SELECTION OF GAS GENERATOR PARAMETERS FOR HYDROGEN STORAGE AND SUPPLY SYSTEM FOR CONTROL OF ITS TECHNICAL CONDITION

It is shown that the basis for the selection of parameters of the gas generator of the hydrogen storage and supply system when monitoring its technical condition is the Mikhailov equation. The frequency and amplitude of the pressure self-oscillations in the gas generator cavity are used as the monitored parameters. Expressions for these parameters are obtained and recommendations are given regarding the determination of express estimates of the parameters of self-oscillations in the gas generator. These options involve the use of a priori given value of the methodological error, which is due to the approximation of the trigonometric function.

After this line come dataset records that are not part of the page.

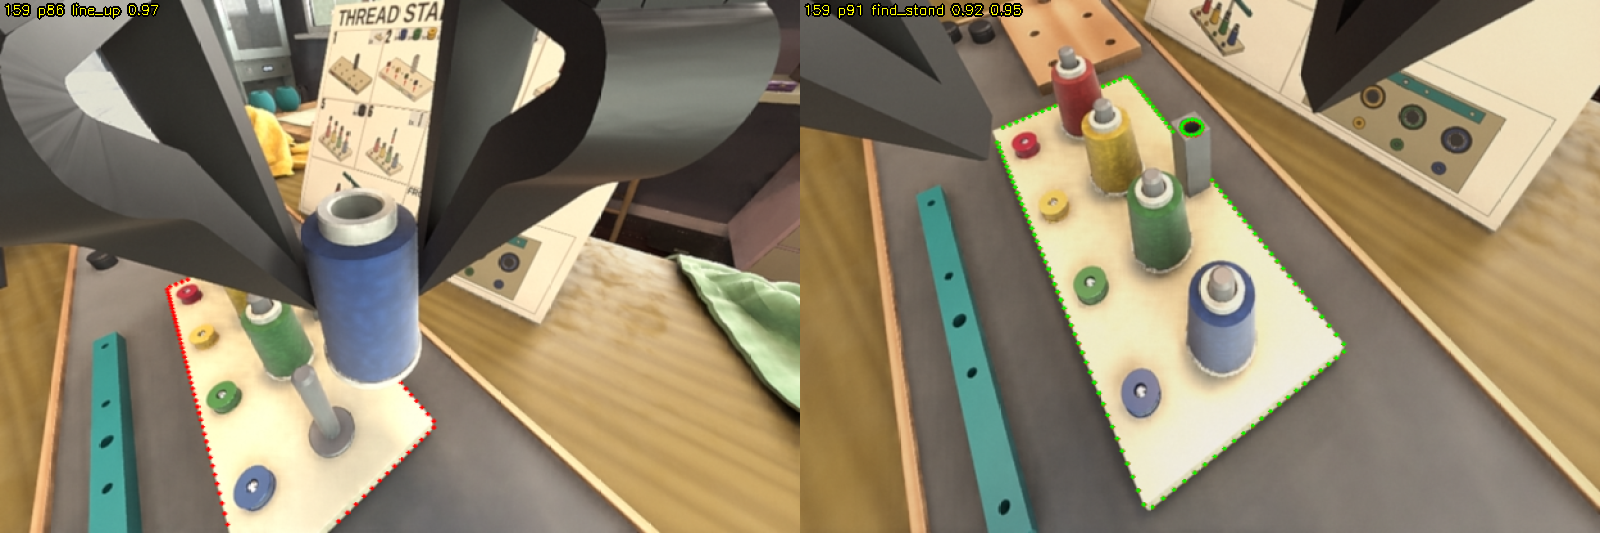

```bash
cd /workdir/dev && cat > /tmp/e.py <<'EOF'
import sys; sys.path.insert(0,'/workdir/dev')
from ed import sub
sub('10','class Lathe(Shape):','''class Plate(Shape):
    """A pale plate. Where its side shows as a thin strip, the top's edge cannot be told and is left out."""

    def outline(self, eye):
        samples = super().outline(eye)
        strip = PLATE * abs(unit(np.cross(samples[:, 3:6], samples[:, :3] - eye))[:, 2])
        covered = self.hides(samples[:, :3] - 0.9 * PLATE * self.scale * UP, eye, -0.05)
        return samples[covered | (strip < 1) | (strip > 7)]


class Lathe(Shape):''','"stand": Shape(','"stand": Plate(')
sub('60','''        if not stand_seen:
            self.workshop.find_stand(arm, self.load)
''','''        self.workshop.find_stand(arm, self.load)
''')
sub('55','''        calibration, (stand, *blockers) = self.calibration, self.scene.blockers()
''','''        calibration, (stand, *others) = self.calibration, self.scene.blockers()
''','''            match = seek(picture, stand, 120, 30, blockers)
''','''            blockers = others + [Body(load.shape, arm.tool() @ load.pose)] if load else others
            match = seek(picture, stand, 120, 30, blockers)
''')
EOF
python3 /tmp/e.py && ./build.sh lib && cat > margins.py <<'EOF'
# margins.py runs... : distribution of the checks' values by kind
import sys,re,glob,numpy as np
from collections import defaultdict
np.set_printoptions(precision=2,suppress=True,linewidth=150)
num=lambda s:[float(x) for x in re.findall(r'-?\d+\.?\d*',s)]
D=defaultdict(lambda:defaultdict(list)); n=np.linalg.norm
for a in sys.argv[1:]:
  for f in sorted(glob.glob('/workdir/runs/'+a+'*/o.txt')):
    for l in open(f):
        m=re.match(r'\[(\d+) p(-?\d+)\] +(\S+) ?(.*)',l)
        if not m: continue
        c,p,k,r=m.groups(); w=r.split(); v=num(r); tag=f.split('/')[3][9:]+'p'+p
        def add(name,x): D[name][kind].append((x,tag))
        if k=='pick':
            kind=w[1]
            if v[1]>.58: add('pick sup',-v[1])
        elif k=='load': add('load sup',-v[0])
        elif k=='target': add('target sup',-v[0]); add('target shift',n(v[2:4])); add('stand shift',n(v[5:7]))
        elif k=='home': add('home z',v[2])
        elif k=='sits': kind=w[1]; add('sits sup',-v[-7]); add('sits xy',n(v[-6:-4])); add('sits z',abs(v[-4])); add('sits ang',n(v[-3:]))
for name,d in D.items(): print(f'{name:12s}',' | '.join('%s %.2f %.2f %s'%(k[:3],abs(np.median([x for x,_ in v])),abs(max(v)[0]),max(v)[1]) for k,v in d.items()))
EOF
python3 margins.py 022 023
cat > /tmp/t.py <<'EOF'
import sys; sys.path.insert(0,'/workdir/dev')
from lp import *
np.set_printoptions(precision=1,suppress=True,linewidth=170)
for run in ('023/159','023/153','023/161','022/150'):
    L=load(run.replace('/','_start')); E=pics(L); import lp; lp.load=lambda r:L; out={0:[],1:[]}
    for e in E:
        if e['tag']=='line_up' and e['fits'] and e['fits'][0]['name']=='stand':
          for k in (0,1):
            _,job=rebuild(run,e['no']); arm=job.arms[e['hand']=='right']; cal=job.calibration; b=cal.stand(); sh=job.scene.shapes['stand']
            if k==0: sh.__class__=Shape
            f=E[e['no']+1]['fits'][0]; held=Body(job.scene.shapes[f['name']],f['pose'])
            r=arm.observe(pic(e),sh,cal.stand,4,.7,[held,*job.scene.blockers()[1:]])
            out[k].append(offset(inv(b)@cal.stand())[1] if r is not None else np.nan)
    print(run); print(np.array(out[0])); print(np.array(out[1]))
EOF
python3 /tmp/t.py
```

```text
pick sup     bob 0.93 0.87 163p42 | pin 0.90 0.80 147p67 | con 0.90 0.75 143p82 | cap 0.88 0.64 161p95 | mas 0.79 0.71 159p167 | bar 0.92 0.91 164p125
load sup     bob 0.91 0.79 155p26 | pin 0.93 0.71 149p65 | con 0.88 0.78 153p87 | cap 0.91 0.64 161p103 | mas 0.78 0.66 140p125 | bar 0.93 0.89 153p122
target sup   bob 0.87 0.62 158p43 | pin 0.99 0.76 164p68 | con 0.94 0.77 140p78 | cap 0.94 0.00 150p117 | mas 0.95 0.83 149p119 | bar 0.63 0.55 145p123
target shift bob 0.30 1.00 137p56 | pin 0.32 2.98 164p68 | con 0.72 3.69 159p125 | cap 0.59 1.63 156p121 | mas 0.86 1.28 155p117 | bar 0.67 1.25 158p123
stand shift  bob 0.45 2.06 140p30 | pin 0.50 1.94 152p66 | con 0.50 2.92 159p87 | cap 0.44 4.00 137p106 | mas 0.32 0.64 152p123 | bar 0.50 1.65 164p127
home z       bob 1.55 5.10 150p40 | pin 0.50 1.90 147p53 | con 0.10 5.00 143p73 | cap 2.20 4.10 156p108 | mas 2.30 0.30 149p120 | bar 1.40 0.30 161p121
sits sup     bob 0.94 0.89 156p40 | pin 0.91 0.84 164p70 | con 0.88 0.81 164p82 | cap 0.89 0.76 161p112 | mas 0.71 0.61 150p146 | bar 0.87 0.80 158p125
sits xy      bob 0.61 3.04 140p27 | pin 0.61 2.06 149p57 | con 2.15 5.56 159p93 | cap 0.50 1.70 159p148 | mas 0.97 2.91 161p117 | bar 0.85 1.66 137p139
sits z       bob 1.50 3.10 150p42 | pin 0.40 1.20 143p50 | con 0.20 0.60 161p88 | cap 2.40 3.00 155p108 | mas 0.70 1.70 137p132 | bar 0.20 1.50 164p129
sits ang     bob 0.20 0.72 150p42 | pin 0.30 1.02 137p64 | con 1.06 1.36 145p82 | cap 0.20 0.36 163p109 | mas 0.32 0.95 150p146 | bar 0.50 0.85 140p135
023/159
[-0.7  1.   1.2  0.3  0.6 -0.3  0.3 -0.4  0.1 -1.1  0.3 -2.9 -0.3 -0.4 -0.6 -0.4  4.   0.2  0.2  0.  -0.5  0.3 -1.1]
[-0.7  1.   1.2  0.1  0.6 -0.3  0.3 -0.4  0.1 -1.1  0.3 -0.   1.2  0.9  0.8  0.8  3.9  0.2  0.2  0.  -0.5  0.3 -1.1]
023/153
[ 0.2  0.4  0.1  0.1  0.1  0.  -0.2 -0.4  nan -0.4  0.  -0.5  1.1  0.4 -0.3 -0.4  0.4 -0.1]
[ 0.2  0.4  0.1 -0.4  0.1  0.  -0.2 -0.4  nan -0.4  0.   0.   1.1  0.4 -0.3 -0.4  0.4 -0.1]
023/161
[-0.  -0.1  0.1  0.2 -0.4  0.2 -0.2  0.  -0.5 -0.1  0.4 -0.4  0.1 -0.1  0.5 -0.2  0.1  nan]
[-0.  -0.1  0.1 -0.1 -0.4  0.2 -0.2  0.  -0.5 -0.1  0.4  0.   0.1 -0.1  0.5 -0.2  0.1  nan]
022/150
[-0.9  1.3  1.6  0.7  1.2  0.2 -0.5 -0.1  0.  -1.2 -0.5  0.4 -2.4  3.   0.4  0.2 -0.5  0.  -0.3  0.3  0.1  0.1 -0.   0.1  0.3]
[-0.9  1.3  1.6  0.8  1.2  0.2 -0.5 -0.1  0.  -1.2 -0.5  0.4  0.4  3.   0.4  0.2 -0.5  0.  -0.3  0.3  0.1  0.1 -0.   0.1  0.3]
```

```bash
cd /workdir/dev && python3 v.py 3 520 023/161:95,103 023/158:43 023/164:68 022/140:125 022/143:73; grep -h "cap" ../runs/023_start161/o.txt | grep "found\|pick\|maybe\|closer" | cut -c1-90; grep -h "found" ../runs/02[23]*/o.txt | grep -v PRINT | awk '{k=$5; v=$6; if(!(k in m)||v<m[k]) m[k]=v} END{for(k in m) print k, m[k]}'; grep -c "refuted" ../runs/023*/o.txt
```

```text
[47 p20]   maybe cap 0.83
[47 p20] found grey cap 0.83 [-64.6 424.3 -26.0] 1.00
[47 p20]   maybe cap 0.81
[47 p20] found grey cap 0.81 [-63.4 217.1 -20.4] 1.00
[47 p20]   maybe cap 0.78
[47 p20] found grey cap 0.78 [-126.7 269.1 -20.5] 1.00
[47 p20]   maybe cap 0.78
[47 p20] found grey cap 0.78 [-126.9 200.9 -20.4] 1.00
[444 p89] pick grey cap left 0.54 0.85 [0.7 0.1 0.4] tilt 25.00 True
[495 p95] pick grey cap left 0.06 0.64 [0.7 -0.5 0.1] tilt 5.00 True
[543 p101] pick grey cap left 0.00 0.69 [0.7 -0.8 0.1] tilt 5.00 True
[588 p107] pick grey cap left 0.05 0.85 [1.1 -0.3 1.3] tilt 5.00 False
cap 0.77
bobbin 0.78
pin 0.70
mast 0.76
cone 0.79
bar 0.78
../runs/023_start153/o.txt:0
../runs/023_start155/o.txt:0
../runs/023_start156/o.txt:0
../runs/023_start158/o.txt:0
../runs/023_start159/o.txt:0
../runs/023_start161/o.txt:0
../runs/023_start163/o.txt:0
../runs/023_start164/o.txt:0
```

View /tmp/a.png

To determine the amplitude of self-oscillations in the gas generator of the hydrogen storage and supply system, a biquadratic algebraic equation was obtained, the root of which is a function of the time parameters of the gas generator of the hydrogen storage and supply system, the parameters of the nonlinear element - the pressure sensor, as well as the generalized transmission coefficient. It is noted that the minimum amplitude of self-oscillations is determined by the value of the dead zone of the pressure sensor. A condition was obtained to ensure the minimum value of the amplitude of oscillations in the gas generator of the hydrogen storage and supply system and it was shown that for its implementation it is advisable to vary the gain coefficient of the amplifier in the electric motor control circuit. The results obtained are generalized in the form of graphical dependencies that provide express estimates of the parameters of self-oscillations in the gas generator of the hydrogen storage and supply system when monitoring its technical condition. The scientific novelty of the research lies in the fact that using the Mikhailov equation, which includes as a component the equivalent complex transfer coefficient of the gas generator pressure sensor, the parameters of self- oscillations used to implement the option of monitoring its technical condition have been determined. The practical significance of the research lies in the fact that monitoring the technical condition of the gas generator can be carried out without the use of equipment that provides the formation of test signals.